I have a question about bean pooling. Suppose the EJB container helps an EJBObject reclaim its bean (which is now serialized because the live bean instance was stolen from this EJBObject by another EJBObject during inactivity). When the serialized version of the bean is deserialized, a new instance of the bean is created, even though its state represents that of a bean which previously existed.
My question is this: What does the container do if the number of bean instances now exceeds (by virtue of the new instance created during the deserialization process) the number of like beans allowed? I know this is an implementation issue and, therefore varies among differing implementations, but please think about it anyway.
One guess is that the EJBObject/container dynamic duo steal a bean from some other EJBObject (which is currently inactive) and throw the stolen bean away (remove any reference to it and therefore make it vulnerable to garbage collection) once the serialized bean is deserialized.
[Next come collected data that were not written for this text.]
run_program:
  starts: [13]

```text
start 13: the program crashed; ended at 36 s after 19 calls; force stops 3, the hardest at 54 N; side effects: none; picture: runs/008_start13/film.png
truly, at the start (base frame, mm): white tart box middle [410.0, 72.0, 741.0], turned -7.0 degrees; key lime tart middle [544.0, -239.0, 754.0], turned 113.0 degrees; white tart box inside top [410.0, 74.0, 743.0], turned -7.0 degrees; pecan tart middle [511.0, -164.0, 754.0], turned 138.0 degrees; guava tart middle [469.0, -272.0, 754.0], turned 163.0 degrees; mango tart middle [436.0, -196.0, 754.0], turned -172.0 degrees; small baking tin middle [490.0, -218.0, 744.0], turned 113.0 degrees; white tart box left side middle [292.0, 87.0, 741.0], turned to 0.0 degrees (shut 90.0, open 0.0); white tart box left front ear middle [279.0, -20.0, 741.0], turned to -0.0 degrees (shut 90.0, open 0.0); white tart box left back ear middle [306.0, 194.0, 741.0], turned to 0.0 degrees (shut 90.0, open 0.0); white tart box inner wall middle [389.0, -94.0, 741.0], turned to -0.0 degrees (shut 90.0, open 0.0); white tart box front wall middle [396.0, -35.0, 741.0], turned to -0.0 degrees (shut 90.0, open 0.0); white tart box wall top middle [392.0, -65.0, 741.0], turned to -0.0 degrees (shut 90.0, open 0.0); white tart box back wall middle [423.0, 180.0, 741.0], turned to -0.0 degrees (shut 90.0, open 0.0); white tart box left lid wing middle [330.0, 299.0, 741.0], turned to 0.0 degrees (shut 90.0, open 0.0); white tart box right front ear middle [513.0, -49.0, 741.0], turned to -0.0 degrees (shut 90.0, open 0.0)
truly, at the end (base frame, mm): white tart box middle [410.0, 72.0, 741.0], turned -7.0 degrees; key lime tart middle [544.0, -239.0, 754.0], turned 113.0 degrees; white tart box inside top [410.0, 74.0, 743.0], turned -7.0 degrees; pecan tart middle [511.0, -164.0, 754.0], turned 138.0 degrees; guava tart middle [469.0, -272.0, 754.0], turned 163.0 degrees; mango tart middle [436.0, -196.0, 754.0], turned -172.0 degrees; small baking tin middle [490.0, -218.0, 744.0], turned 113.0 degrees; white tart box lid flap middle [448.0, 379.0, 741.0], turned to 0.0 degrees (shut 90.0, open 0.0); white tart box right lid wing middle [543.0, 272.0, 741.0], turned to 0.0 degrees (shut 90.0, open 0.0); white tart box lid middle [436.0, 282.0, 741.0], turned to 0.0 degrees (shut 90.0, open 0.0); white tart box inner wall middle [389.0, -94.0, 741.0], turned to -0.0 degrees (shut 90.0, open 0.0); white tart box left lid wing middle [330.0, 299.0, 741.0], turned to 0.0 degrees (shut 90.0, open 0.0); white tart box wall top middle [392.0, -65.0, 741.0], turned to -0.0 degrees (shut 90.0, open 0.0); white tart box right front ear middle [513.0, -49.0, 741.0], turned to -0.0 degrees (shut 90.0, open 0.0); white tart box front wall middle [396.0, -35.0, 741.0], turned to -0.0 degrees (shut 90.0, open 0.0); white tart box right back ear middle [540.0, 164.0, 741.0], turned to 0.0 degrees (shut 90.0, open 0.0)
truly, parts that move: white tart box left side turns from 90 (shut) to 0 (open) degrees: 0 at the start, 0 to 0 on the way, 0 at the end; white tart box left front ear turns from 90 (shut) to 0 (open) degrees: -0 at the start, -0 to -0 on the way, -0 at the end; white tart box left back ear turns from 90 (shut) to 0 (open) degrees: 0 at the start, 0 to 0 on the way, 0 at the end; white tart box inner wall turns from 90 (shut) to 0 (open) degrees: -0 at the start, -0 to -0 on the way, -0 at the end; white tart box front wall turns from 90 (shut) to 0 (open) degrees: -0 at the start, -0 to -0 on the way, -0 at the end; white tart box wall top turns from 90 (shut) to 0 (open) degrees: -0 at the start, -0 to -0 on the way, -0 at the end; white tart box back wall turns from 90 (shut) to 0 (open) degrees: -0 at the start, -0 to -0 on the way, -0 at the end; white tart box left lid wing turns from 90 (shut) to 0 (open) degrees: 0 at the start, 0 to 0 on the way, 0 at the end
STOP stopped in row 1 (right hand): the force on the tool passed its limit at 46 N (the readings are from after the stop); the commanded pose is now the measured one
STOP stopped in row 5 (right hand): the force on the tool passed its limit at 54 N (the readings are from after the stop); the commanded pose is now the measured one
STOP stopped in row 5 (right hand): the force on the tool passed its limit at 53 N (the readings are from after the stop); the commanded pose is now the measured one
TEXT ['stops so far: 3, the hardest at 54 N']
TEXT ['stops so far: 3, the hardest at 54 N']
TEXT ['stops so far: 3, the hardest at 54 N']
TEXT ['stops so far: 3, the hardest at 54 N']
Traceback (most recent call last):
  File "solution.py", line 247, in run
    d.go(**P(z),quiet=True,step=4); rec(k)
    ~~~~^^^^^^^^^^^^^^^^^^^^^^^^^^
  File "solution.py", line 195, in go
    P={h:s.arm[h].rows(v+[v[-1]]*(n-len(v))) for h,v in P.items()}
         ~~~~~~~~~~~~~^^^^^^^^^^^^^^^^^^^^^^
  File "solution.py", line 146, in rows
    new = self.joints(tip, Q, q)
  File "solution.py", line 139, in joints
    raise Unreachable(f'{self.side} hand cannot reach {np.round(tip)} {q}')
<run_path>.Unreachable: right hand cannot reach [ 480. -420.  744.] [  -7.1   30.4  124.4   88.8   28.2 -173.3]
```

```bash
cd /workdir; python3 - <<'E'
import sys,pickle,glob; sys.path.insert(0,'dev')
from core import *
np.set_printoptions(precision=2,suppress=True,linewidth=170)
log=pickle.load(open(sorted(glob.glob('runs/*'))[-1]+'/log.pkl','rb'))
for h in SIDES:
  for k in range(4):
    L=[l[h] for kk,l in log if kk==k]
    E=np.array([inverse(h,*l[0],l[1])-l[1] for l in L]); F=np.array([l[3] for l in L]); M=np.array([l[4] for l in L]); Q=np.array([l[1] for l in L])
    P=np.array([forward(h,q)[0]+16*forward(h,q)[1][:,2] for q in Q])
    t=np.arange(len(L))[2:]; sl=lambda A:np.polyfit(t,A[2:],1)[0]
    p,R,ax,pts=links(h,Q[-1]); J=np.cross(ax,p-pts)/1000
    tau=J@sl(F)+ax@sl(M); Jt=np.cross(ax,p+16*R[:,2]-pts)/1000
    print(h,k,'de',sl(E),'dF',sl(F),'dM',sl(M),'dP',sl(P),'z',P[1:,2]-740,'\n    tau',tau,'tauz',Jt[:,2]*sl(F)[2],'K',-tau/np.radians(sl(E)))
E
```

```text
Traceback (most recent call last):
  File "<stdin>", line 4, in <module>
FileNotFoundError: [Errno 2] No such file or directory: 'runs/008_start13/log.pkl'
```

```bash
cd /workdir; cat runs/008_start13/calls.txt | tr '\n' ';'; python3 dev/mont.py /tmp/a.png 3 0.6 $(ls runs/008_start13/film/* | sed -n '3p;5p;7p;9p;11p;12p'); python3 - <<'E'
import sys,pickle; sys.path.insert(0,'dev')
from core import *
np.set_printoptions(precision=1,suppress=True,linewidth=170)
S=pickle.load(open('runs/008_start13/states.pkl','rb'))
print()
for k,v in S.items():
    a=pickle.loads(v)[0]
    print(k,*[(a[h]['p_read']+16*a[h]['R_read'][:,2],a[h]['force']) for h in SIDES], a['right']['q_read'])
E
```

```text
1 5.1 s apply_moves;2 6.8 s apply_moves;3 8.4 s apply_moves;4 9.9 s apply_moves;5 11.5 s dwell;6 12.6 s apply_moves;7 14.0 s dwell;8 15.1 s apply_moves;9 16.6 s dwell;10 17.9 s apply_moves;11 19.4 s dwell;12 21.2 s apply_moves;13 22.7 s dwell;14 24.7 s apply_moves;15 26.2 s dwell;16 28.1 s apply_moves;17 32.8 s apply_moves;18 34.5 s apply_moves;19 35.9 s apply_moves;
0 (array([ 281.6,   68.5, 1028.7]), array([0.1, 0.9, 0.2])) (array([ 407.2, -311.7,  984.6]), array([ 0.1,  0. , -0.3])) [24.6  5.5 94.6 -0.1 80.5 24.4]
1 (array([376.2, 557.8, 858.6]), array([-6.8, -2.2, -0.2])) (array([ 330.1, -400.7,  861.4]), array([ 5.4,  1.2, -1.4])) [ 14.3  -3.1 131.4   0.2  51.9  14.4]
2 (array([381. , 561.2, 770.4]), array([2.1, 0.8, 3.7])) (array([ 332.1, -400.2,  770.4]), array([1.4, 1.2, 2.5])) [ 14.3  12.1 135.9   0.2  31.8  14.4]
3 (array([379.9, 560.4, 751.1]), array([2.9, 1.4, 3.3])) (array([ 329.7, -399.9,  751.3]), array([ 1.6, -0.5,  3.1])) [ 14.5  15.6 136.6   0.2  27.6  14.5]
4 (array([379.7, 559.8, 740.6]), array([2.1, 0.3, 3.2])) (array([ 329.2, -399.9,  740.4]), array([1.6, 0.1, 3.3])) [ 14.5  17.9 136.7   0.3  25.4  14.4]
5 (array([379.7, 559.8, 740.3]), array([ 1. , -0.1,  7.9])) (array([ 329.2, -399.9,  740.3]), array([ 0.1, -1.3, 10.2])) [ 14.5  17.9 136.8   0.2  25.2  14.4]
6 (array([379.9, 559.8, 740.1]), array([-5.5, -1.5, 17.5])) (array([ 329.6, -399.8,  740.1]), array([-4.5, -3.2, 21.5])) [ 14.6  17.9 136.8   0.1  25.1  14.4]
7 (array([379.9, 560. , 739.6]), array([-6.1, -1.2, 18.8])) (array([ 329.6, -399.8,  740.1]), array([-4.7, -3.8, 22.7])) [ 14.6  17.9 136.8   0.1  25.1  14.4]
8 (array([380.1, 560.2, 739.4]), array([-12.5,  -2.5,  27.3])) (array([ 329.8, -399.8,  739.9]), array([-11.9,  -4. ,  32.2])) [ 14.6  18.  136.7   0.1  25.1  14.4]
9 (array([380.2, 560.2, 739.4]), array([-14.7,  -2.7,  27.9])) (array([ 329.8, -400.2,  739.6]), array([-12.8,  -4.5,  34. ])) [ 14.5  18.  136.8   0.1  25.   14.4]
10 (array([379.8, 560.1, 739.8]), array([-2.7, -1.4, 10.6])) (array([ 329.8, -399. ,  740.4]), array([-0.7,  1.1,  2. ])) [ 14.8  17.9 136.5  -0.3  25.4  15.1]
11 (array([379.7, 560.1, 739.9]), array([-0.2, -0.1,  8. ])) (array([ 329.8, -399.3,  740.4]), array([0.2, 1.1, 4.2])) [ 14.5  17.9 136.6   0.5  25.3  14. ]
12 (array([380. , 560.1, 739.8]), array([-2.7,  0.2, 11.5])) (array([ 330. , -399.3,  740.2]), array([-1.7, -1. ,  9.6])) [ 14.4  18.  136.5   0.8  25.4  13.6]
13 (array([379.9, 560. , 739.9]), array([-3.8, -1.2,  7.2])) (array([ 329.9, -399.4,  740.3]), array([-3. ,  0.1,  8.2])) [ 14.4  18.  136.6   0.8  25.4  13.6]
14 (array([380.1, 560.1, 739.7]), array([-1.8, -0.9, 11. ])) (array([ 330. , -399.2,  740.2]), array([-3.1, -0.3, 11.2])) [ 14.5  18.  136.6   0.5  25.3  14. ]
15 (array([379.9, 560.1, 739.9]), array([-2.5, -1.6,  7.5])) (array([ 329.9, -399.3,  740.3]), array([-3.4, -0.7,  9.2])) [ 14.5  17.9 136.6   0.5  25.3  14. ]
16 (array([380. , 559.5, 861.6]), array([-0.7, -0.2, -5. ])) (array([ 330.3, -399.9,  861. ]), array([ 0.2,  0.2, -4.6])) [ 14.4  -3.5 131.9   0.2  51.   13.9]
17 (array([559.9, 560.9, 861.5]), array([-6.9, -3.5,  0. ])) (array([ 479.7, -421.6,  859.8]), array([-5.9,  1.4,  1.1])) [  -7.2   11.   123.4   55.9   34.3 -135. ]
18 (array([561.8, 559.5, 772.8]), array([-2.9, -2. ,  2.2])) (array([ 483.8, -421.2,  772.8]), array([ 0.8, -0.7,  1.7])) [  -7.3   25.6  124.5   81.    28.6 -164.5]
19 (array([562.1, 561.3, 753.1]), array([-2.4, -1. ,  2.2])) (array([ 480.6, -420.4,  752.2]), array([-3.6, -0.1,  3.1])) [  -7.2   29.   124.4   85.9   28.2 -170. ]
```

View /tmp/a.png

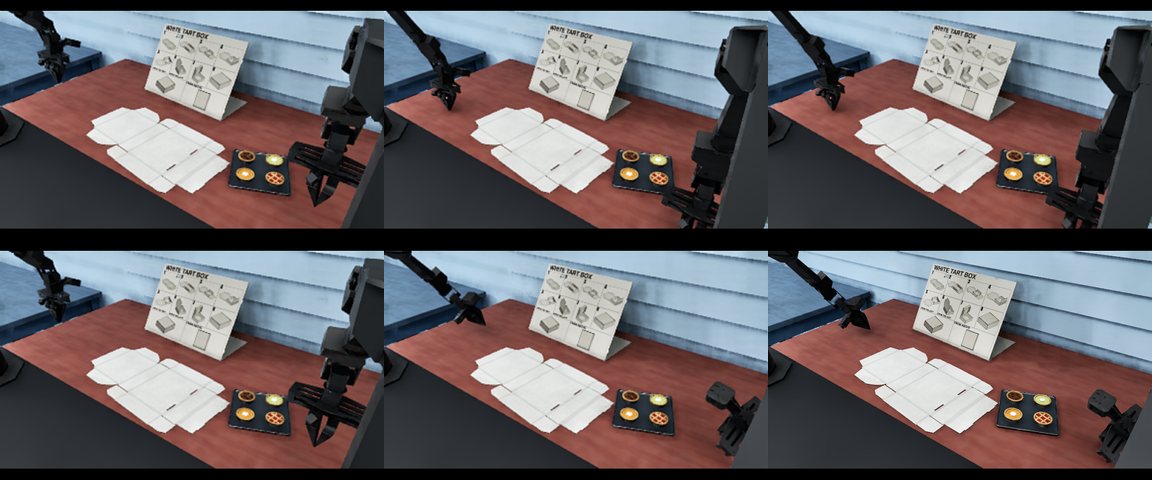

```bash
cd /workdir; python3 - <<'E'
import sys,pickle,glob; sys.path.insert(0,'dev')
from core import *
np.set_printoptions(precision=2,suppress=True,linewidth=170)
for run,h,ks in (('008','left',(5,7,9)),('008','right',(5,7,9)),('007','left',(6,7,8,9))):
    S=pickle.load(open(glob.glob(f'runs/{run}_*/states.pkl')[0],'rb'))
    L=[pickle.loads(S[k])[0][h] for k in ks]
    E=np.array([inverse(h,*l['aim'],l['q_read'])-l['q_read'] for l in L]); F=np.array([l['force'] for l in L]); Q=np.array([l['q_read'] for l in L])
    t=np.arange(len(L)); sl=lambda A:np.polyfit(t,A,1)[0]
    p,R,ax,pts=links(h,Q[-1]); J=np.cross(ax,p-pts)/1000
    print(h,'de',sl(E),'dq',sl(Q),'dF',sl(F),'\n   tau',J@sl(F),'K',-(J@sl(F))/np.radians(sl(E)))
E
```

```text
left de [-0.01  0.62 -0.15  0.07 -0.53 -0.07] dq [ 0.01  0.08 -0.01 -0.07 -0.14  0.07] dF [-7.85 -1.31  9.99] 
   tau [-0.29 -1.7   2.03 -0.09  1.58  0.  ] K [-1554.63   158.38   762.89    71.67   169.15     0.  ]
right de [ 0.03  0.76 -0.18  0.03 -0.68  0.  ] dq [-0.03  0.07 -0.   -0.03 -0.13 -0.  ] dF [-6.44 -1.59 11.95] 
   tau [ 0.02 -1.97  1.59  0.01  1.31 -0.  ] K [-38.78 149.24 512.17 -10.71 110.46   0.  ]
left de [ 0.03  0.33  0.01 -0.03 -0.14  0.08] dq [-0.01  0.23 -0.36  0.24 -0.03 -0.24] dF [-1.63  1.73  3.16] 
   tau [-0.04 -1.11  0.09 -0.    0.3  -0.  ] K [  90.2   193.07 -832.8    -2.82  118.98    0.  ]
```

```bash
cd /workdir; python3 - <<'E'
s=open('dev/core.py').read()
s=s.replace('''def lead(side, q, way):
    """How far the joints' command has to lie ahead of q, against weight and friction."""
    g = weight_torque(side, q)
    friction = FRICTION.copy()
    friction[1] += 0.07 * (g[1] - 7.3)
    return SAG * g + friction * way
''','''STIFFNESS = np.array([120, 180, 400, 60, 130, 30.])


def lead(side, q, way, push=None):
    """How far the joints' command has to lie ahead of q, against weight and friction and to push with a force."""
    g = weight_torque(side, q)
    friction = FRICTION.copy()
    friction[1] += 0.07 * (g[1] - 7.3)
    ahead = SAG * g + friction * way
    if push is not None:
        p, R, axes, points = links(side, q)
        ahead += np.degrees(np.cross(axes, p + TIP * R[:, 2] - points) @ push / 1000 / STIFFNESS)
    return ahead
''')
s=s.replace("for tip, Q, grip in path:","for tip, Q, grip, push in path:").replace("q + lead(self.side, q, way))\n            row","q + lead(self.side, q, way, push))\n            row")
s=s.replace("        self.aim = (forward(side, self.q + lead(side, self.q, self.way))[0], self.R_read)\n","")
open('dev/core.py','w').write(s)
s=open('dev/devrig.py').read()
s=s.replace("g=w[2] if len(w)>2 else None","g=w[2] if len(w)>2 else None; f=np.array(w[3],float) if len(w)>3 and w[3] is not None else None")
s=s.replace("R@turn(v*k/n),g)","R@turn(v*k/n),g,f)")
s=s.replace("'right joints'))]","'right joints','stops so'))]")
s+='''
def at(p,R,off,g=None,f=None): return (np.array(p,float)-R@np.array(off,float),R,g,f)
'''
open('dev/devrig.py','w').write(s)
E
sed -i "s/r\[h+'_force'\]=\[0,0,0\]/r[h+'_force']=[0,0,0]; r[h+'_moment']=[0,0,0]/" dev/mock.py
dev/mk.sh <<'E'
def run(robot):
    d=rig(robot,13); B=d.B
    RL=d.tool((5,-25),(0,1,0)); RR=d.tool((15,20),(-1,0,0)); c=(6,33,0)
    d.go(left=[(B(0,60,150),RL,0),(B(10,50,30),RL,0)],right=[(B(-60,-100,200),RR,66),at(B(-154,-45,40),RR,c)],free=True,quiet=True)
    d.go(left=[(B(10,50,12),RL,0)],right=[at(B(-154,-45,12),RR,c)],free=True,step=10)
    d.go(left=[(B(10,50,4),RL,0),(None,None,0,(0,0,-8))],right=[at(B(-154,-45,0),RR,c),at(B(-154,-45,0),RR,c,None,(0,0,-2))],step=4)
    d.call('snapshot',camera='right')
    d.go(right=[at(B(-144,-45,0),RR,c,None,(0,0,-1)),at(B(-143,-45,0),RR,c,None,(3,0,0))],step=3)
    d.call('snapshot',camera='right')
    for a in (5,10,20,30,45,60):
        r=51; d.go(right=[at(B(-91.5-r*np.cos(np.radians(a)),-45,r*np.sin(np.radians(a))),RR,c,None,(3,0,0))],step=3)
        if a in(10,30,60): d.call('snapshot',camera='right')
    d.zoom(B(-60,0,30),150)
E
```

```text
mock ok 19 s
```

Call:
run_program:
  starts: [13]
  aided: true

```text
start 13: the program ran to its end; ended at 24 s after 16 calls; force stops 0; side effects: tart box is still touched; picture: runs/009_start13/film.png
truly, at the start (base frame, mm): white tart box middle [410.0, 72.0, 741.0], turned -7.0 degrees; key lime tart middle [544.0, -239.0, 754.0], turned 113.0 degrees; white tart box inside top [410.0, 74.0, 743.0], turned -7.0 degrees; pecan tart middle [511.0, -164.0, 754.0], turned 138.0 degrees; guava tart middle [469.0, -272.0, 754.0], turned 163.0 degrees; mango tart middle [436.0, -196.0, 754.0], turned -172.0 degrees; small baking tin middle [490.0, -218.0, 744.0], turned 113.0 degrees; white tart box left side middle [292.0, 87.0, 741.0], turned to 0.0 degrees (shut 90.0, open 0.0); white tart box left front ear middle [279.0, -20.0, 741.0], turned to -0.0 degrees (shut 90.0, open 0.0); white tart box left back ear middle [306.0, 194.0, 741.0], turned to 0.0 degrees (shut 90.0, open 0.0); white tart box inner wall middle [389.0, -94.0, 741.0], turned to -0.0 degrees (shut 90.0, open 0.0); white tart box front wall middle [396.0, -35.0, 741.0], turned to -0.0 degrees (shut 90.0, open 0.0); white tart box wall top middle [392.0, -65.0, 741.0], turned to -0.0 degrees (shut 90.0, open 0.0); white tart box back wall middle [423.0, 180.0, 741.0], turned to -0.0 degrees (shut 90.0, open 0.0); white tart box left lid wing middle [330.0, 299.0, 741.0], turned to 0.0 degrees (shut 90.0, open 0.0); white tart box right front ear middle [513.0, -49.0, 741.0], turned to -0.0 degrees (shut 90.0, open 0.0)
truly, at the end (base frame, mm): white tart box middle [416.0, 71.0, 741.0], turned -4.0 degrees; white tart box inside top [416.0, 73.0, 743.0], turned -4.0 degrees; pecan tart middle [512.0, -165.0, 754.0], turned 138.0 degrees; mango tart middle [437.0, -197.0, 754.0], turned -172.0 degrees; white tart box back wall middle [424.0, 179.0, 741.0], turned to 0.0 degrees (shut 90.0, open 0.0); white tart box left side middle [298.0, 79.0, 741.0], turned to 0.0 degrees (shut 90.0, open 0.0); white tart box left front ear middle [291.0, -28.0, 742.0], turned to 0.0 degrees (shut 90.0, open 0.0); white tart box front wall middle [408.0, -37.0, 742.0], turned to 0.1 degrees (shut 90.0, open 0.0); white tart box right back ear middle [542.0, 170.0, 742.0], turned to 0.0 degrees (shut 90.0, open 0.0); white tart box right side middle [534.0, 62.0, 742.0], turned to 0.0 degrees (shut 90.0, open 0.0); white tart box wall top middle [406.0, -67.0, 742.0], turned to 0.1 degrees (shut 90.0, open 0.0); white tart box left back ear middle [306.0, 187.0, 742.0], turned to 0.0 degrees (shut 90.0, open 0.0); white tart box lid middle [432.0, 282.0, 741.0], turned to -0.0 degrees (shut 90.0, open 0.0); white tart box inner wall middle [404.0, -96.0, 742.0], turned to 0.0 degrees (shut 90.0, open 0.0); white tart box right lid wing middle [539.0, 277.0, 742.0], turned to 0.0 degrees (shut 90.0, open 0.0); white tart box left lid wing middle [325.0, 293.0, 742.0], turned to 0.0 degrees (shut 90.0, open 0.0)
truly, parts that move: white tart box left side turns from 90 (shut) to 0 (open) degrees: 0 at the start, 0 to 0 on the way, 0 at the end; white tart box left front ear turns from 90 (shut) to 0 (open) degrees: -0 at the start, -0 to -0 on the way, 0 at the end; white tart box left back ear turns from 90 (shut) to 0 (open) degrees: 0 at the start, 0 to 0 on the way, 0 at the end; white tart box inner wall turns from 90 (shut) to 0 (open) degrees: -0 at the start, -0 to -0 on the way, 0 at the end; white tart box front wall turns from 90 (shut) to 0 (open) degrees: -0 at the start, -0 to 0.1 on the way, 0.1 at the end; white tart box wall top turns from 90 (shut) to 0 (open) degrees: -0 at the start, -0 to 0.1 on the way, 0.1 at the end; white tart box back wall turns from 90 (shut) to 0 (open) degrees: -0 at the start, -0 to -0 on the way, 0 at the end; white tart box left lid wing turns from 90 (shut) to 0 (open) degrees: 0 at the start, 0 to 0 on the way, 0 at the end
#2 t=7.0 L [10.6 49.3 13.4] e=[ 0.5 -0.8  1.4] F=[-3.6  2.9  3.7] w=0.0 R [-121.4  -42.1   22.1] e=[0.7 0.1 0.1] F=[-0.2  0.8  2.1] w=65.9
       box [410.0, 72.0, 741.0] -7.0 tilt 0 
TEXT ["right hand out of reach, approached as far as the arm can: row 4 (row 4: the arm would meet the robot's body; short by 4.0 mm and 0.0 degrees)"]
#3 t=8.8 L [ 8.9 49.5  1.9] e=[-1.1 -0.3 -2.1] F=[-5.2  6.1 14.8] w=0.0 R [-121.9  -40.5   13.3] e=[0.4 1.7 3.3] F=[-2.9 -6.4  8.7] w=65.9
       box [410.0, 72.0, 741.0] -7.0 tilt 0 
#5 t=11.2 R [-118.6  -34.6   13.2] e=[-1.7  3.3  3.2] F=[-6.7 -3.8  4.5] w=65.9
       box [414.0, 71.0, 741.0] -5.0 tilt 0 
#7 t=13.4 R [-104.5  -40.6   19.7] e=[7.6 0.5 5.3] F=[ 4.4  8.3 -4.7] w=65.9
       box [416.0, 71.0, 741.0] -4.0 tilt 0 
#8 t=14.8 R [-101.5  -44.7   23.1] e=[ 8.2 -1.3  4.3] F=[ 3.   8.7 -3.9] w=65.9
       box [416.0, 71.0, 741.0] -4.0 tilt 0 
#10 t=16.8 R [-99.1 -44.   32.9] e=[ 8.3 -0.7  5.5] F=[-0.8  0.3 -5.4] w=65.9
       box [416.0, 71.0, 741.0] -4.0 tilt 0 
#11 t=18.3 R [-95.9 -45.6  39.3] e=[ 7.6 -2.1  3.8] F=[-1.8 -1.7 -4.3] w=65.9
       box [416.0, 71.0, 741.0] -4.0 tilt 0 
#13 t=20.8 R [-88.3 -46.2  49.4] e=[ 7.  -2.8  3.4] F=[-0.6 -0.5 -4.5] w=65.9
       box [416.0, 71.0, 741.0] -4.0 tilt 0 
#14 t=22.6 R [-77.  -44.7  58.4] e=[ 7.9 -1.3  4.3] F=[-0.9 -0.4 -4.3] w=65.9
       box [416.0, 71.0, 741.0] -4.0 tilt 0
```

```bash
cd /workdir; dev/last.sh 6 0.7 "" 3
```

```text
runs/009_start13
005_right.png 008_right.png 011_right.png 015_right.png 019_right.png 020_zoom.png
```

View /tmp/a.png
An alternative is that the container could allow the EJBObject to cheat and keep the newly serialized bean (althought the max count is violated) until the method invocation is complete, at which point the EJBObject would reserialize the bean and throw away the live instance. While the second option allows the container/EJBObject to avoid stealing a bean, it nonetheless could allow the bean count limit to be greatly surpassed.
This question might be silly and I imagine someone will tell me if it is ("you don't have to know how the container is implemented to use EJB", etc ...) but I do believe that the question merits some thought. I thank you for thinking about it.
I'm not sure I understand your question. Stateful session beans are serialized, but not pooled. Entity beans, stateless session beans, and message-driven beans are pooled but not serialized. This of course is an implementation detail, but it is practically forced by the EJB spec. As far as I know this is the way EJB is implemented in most App servers.
Can you repeat the question, bearing this in mind?
You are correct. I appologize for having used the term improperly. I am referring to the contents of the section "Achieving the Effect of Pooling with Stateful Beans" in Chapter 4 of Ed Roman's book "Mastering Enterprise JavaBeans". Even if I used the term pooling improperly, however, perhaps the remainder of the post might make sense.
I understand that serialization doesn't happen following each invocation of a stateful session bean's method. Were we to allow the container to instantiate two beans and there happened to be only two clients invoking methods on the servant instances (which implement some sub-interface of EJBObject,) then each of these servants could keep the bean to which it is attached; there would be no contention. If, on the other hand, the relevant home object has dispensed five stubs to five different clients, then the five servants (assuming one servant gets exported for each stub issued) will contend for two beans. This, I believe, is when serialization happens. If a servant is not currently invoking a method on the bean to which it is attached, then that bean can be stolen by another servant. Because the bean is stateful, it must be serialized to record its state. First, the bean's ejbPassivate method is called. Then the bean is serialized. Following the it's serialization, the bean is then made fit for the new servant. If the servant who just stole this bean was mid-conversation with it's client, then it must make the state of the new bean identical to the state of the bean at the time of the last method invoked (on both it and the bean) by the client. So, it deserializes the bean which reflects that conversational state and, in so doing, creates a new instance of a bean (by virtue of the serialization). Now, there are three bean instances. What does the container do to reduce the number of bean instances? Even if serialization might be forced on the container vendor, the action taken when the number of bean instances exceeds the number of bean instances allowed is totally up to the vender. Nonetheless, it is a good exercise to think about.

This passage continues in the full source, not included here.